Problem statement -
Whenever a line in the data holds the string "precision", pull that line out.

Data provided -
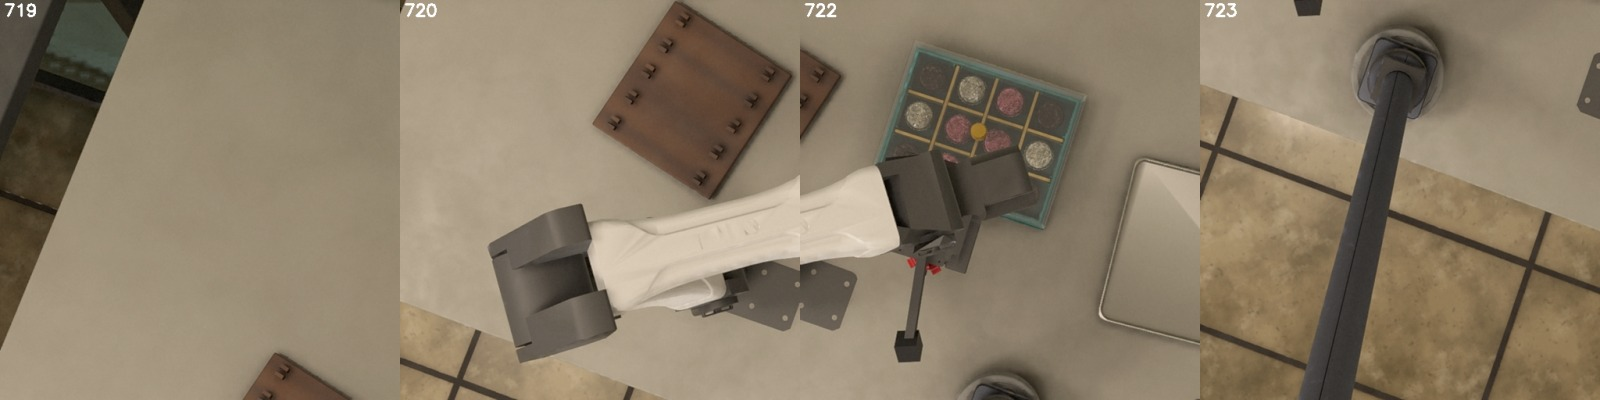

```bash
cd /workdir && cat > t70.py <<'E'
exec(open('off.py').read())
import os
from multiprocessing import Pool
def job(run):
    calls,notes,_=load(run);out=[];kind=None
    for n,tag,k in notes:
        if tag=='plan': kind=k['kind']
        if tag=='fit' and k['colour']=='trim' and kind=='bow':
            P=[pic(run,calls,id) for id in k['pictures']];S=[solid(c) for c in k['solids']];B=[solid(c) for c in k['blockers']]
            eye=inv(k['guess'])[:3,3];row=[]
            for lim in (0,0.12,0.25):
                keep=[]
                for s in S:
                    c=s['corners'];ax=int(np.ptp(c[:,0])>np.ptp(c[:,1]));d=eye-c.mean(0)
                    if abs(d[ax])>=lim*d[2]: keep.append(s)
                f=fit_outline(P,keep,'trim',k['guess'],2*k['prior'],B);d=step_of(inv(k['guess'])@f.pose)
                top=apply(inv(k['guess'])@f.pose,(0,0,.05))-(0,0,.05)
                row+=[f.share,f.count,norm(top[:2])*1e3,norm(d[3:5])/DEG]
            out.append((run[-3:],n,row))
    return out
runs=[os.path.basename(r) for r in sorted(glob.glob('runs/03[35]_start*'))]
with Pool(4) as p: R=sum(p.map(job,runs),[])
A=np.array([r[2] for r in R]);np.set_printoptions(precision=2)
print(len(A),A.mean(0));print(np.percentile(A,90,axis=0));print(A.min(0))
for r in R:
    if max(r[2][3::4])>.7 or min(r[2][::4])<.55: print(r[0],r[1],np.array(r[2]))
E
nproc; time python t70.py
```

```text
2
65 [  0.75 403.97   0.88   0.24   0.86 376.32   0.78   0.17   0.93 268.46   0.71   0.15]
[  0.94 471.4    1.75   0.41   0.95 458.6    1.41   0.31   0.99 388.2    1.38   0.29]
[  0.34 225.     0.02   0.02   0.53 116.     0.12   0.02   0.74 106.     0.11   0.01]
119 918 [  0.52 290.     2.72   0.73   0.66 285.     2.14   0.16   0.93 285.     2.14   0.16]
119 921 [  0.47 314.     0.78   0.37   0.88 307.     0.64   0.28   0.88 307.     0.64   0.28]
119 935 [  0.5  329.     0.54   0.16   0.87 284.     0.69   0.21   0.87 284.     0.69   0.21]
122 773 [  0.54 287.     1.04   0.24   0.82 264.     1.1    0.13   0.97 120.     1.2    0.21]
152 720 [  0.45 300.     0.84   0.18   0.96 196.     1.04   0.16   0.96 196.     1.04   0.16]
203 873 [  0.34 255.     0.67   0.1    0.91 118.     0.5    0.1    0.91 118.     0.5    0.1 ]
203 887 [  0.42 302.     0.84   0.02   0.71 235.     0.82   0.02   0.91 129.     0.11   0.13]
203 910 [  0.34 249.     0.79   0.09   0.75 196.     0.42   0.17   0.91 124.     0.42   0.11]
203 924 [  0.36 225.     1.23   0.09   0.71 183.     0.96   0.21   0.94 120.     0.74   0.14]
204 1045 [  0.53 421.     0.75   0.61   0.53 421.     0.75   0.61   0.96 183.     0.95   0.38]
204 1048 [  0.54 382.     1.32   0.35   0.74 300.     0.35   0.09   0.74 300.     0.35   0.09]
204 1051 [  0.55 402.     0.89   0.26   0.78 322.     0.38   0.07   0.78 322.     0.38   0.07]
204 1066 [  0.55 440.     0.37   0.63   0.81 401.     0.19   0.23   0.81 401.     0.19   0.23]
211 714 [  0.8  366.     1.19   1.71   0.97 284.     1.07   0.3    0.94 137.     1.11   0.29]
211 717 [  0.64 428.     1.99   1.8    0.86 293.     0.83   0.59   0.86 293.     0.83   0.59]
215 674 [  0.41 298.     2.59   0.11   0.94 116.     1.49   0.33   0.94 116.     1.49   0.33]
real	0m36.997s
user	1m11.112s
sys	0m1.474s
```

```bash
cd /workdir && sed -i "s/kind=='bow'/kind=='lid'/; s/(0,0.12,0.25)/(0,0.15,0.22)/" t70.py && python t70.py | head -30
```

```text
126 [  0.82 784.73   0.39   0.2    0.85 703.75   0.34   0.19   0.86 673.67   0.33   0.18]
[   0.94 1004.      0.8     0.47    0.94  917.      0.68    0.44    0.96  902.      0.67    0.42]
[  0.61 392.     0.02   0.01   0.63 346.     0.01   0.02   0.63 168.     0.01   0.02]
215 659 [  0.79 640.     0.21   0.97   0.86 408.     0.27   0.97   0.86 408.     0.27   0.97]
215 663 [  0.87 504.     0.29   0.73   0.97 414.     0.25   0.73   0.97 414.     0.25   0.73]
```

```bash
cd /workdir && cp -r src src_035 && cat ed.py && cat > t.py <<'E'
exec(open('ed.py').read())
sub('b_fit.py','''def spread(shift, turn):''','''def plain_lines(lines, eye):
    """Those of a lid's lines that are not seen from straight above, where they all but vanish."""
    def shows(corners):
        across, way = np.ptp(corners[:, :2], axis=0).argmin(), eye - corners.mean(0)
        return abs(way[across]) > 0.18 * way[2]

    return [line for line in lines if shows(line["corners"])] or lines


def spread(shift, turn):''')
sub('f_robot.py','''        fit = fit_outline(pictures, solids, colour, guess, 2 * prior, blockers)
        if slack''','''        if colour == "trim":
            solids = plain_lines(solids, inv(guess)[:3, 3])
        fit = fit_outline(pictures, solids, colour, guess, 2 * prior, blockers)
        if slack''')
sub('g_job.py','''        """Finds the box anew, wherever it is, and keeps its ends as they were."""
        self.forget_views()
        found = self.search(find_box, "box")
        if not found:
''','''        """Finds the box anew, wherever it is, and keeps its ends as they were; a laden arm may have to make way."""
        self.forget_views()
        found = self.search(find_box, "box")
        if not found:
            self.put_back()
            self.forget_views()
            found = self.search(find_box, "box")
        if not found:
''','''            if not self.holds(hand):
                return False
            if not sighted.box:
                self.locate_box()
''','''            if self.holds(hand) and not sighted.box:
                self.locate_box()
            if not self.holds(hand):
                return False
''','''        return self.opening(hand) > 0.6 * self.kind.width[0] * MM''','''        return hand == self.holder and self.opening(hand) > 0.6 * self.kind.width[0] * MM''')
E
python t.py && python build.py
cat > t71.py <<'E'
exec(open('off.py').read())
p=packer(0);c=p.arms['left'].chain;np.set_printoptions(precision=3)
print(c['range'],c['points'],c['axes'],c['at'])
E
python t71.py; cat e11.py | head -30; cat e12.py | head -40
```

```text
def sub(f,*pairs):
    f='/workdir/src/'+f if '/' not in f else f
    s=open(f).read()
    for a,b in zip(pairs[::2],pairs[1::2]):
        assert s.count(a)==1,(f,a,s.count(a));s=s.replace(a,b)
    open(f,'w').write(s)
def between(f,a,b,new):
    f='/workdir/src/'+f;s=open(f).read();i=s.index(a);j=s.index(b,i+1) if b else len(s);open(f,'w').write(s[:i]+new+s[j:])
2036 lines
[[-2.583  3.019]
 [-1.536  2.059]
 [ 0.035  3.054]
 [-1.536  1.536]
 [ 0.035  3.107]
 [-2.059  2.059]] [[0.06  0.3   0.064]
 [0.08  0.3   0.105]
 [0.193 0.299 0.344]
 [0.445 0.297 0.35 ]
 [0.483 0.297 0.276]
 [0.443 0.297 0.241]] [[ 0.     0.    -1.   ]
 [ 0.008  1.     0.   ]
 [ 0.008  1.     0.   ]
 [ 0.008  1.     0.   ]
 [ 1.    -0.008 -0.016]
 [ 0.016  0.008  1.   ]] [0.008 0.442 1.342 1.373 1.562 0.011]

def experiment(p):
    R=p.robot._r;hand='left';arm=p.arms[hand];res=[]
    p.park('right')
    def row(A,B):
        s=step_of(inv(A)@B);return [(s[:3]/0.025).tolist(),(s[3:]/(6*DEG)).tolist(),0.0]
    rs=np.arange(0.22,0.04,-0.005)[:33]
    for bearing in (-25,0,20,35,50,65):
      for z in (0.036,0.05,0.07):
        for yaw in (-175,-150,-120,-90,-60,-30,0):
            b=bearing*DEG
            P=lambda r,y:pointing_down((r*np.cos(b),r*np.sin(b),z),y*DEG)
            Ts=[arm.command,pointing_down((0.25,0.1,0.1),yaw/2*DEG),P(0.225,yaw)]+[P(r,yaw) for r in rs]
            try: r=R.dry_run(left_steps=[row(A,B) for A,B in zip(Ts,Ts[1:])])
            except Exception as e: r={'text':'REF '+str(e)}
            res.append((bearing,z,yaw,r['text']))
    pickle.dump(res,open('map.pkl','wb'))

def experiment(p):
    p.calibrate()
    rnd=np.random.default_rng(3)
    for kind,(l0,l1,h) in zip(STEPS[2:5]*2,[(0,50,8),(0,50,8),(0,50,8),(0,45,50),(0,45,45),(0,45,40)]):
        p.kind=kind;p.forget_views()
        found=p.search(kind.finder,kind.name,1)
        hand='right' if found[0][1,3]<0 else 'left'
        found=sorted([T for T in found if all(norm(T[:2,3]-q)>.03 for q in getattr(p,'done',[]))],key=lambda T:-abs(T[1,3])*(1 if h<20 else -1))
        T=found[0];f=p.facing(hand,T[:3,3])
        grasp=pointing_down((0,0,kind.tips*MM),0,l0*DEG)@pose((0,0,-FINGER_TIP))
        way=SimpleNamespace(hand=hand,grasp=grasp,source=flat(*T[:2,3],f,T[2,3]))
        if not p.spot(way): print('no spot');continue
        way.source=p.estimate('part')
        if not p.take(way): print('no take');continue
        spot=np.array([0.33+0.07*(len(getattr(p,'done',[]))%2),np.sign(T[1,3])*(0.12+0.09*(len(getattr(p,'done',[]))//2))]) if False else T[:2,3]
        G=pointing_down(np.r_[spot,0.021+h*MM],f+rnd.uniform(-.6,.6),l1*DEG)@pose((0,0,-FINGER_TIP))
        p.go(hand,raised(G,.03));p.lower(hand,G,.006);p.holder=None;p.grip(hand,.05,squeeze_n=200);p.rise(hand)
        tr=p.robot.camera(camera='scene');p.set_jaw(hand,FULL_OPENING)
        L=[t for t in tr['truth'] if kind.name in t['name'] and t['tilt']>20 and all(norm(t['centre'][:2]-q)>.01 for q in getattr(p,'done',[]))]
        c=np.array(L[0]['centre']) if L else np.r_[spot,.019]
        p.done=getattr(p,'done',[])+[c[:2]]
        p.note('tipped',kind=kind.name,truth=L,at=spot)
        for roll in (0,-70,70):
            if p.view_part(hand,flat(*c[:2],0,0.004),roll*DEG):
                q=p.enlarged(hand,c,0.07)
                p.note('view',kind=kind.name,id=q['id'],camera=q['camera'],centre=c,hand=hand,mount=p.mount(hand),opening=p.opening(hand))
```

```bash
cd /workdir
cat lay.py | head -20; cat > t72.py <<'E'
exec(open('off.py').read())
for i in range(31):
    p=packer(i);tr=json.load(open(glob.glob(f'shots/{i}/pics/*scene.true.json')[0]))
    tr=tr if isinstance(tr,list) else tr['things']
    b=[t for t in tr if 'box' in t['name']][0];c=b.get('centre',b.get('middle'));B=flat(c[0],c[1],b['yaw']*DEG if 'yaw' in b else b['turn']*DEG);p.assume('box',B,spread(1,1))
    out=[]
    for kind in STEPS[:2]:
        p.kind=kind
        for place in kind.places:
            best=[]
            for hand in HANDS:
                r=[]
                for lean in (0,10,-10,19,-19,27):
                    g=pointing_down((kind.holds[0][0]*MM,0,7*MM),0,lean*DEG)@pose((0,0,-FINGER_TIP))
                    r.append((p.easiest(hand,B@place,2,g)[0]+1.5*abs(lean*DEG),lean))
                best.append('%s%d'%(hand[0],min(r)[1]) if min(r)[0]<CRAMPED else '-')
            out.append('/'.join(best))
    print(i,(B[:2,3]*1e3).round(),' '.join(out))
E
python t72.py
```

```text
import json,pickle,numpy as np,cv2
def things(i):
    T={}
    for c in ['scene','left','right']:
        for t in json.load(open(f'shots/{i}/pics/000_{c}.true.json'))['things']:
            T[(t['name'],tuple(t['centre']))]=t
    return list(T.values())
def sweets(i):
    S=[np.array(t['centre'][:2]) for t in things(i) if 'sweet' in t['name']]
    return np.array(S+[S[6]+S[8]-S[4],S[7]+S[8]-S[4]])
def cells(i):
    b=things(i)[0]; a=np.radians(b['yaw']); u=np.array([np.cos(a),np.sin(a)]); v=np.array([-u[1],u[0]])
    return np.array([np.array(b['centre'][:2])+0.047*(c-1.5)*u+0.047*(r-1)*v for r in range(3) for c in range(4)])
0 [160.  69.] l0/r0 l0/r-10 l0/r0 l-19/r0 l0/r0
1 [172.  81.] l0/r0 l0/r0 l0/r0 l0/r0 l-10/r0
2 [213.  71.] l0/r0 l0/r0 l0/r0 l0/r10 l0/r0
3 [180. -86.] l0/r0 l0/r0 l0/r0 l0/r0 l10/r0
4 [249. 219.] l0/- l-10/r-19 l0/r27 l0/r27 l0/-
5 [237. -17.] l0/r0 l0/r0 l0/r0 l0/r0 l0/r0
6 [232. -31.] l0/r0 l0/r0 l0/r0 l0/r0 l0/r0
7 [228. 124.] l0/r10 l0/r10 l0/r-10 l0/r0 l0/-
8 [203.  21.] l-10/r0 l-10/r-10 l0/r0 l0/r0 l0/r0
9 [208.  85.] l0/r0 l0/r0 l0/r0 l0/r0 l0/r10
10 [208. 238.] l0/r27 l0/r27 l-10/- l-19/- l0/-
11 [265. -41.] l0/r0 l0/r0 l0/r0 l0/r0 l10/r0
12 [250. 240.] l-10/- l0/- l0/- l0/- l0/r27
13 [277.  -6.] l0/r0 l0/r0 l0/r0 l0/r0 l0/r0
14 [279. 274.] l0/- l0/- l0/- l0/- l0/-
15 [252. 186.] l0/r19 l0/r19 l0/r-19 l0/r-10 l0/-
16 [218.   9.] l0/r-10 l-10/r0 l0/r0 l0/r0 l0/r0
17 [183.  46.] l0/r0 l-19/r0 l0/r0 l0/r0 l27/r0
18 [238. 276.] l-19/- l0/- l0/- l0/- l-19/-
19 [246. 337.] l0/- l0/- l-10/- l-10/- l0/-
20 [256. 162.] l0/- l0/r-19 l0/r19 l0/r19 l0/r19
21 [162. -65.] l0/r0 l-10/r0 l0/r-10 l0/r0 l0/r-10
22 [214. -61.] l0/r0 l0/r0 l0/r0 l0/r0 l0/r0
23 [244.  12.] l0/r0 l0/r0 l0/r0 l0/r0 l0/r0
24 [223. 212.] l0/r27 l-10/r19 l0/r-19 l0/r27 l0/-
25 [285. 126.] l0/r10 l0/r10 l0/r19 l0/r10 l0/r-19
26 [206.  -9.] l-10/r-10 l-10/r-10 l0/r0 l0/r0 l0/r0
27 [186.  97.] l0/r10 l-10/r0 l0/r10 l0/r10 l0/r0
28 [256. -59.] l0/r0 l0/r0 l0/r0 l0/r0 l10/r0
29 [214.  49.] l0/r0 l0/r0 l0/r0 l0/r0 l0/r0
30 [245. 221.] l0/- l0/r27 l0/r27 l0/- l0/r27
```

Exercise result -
A=np.array([r[2] for r in R]);np.set_printoptions(precision=2)
p=packer(0);c=p.arms['left'].chain;np.set_printoptions(precision=3)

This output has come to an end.